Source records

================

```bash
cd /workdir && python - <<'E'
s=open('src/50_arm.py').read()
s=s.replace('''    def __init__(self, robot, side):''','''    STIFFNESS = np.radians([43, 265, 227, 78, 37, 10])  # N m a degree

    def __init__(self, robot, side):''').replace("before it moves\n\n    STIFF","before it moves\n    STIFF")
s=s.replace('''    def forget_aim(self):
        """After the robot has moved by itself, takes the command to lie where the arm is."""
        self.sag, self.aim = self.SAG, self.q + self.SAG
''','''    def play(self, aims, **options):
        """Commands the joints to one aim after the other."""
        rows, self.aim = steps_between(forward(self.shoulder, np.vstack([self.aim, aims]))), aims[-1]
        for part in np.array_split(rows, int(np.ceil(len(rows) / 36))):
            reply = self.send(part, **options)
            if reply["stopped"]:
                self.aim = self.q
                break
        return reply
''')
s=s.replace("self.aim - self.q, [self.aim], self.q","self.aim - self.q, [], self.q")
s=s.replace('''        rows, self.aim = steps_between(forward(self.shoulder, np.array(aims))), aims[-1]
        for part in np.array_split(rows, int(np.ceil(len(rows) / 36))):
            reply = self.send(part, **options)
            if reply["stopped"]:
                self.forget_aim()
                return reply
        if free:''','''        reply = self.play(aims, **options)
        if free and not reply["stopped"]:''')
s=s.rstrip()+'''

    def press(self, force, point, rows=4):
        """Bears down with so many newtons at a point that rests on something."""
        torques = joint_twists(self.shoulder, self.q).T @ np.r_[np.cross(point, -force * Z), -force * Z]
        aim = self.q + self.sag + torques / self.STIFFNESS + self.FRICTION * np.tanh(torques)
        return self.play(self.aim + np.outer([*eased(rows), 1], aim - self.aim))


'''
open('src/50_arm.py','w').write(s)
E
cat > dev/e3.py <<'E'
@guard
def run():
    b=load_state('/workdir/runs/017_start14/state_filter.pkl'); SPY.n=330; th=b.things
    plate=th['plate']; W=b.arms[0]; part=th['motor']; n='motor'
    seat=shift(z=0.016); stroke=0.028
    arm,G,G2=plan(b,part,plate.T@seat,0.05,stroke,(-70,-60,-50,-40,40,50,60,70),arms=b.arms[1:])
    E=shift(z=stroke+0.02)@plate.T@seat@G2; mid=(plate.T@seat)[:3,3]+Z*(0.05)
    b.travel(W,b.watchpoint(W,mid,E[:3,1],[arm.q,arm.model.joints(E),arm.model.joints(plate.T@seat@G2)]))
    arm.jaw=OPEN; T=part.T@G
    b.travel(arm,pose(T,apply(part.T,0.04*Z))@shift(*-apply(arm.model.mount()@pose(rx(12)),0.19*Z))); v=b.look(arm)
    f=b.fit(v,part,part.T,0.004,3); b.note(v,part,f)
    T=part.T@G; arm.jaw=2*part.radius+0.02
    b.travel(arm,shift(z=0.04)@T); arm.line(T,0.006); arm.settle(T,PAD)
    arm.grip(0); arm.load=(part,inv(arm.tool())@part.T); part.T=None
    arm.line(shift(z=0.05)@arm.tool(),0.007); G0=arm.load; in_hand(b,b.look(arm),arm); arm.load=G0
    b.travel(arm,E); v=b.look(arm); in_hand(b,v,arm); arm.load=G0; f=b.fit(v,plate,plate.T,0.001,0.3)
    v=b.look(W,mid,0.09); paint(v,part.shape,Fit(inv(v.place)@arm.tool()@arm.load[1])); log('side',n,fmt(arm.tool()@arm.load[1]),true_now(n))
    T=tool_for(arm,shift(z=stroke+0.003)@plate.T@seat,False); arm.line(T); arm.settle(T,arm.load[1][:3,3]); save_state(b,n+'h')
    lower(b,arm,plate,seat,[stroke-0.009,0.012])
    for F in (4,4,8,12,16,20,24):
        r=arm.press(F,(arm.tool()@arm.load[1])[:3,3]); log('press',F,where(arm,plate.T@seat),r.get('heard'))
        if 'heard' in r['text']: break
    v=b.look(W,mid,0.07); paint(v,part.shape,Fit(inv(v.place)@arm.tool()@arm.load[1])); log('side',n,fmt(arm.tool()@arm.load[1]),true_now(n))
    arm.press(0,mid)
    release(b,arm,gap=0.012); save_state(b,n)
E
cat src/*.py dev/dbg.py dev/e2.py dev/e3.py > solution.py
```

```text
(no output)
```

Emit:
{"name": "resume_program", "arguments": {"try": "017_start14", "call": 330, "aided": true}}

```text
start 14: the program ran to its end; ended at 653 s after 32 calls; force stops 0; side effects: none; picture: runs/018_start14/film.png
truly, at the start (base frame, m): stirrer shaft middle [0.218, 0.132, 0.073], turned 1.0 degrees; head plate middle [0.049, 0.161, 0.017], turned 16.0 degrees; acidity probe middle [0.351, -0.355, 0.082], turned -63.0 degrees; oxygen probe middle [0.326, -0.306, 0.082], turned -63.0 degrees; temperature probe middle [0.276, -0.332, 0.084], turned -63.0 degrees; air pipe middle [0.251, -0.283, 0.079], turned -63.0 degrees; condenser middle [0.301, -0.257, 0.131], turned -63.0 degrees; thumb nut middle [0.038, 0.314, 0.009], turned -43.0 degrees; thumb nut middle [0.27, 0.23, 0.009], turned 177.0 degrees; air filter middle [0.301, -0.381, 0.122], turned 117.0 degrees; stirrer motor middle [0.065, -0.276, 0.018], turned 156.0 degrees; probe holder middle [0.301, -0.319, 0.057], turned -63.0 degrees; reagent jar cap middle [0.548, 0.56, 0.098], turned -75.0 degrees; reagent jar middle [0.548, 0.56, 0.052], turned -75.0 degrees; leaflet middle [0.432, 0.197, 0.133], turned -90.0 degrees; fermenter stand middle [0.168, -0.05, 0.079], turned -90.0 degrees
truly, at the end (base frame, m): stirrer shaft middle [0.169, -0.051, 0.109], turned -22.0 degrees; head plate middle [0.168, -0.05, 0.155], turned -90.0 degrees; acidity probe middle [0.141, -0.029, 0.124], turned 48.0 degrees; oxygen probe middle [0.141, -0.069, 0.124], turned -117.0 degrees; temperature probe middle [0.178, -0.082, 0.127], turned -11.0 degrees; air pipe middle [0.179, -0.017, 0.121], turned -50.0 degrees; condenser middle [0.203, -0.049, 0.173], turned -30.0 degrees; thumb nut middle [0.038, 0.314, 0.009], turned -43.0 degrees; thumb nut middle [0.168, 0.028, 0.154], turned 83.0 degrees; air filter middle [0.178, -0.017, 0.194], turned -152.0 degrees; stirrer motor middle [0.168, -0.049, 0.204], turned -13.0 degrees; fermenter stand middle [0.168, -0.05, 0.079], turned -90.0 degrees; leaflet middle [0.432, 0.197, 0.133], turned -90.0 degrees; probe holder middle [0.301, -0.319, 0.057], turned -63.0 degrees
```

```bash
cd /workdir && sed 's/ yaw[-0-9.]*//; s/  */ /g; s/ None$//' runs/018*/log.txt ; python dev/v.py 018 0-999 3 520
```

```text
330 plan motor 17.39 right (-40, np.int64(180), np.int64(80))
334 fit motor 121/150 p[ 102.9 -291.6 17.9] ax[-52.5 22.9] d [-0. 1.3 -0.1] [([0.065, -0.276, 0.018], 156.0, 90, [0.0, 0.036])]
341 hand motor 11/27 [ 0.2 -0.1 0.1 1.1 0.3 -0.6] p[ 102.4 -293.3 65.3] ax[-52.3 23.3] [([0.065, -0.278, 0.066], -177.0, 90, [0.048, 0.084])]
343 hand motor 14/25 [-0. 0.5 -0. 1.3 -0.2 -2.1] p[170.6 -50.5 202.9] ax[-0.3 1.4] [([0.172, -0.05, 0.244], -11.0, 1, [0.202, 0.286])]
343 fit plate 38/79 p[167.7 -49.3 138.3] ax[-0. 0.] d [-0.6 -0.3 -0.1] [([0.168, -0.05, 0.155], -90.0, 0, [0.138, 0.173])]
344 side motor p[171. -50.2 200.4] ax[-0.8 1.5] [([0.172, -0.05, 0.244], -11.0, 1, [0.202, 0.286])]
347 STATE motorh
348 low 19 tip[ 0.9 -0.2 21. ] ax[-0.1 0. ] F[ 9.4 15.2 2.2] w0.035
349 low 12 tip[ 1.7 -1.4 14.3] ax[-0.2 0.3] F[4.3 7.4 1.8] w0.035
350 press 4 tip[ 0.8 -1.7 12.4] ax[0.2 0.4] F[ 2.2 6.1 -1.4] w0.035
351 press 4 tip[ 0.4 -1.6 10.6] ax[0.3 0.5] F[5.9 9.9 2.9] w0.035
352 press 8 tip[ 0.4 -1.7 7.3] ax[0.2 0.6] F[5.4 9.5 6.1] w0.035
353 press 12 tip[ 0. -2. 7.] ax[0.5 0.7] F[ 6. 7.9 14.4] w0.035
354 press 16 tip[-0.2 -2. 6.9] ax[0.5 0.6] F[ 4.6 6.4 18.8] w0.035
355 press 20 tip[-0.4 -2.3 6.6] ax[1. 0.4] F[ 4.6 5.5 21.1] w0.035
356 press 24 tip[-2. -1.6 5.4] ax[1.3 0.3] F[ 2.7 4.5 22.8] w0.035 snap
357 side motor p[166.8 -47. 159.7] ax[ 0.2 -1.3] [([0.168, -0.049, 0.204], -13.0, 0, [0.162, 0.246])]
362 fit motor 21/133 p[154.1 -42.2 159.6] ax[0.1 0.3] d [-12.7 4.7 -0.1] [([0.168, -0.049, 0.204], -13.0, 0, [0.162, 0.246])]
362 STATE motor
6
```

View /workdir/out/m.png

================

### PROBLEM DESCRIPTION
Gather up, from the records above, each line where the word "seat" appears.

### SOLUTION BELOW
    seat=shift(z=0.016); stroke=0.028
    arm,G,G2=plan(b,part,plate.T@seat,0.05,stroke,(-70,-60,-50,-40,40,50,60,70),arms=b.arms[1:])
    E=shift(z=stroke+0.02)@plate.T@seat@G2; mid=(plate.T@seat)[:3,3]+Z*(0.05)
    b.travel(W,b.watchpoint(W,mid,E[:3,1],[arm.q,arm.model.joints(E),arm.model.joints(plate.T@seat@G2)]))
    T=tool_for(arm,shift(z=stroke+0.003)@plate.T@seat,False); arm.line(T); arm.settle(T,arm.load[1][:3,3]); save_state(b,n+'h')
    lower(b,arm,plate,seat,[stroke-0.009,0.012])
        r=arm.press(F,(arm.tool()@arm.load[1])[:3,3]); log('press',F,where(arm,plate.T@seat),r.get('heard'))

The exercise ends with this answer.